Kashmiri tomato chutney is flavoursome with a hint of spices. It is ideal to pair with chapati, idli, dosa or even paratha.
Course Breakfast, lunch ideas
Cuisine Indian, Kashmiri
Keyword chutney variety, how to make kashmiri tomato chutney, kashmiri chutney
Prep Time 10 minutes
Cook Time 10 minutes
Total Time 20 minutes
Author Jayashree

Ingredients

  • 2 clove
  • 1 cardamom
  • 1 teaspoon fennel
  • 1 inch cinnamon
  • 2 teaspoon oil
  • 1/2 teaspoon mustard
  • 1 teaspoon cumin
  • 1/4 teaspoon turmeric powder
  • a few curry leaves
  • 3 green chilli
  • 1 onion
  • 8 to mato
  • salt
  • chilli powder

Instructions

  • Cut the onion and tomato into small pieces.
  • Dry roast cinnamon, cardamom, clove and fennel on a low flame until you get a good aroma.

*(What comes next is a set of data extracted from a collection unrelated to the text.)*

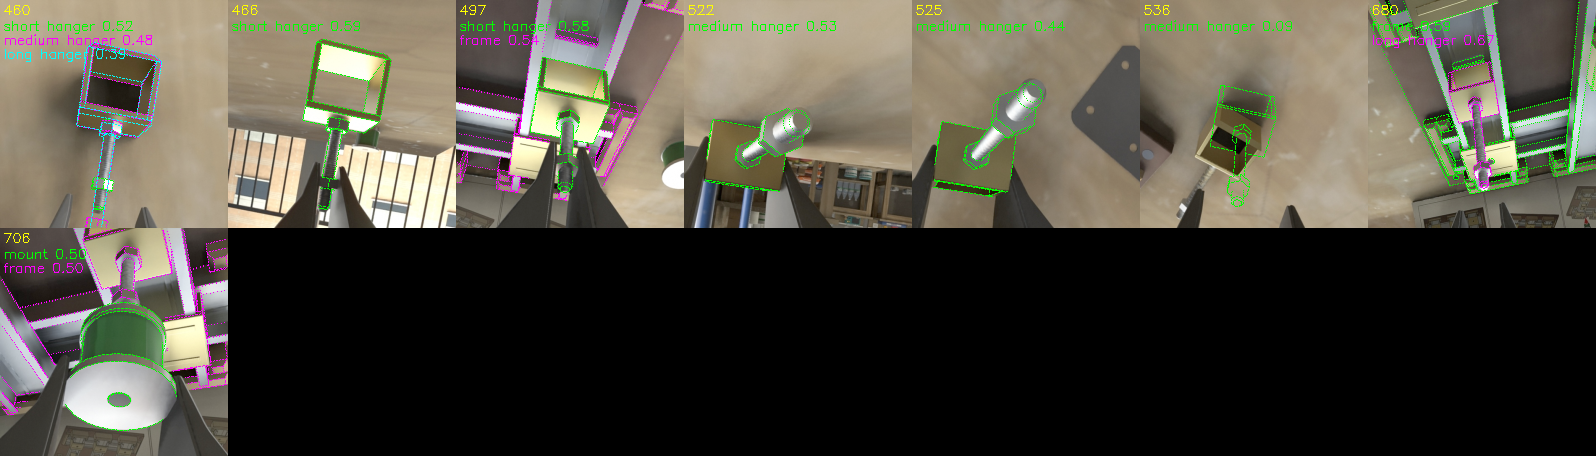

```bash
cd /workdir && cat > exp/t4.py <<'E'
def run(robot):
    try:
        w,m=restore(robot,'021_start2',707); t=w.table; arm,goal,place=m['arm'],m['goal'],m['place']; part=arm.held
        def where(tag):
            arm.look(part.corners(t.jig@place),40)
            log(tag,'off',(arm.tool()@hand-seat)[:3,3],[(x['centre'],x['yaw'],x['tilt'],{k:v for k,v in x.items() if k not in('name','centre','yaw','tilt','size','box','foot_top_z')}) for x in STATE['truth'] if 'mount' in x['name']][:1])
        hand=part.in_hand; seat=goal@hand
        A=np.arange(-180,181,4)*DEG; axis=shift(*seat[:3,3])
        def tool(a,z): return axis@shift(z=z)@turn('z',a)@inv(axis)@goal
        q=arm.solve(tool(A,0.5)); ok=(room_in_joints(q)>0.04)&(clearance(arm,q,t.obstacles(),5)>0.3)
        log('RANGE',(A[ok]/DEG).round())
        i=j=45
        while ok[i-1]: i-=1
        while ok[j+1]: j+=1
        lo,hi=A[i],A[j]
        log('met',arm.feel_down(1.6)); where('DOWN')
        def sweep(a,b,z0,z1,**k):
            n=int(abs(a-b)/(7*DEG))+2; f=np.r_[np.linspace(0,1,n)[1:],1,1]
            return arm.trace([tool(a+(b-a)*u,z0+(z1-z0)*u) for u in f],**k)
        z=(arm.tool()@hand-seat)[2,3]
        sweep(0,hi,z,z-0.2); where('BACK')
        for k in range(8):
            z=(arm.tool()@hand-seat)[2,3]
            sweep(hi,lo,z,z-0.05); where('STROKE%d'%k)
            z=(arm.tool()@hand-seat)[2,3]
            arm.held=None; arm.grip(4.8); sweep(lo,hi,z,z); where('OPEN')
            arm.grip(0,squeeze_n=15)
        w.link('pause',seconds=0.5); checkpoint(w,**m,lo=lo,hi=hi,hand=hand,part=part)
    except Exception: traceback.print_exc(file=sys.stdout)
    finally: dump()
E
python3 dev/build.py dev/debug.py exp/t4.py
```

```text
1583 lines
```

Keep them aside, grind to a powder when cool.
  • Take oil in a pan, add mustard seed, once it splutter throw in cumin, turmeric powder and the curry leaves. Put the chilli pieces, saute and add the onion.
  • Once it is golden in colour, put the ground spice powder. Add chilli powder, mix and now put the tomatoes. Put salt and allow to cook. Let it be mushy.
  • Spicy tomato chutney is ready. One can grind it if needed.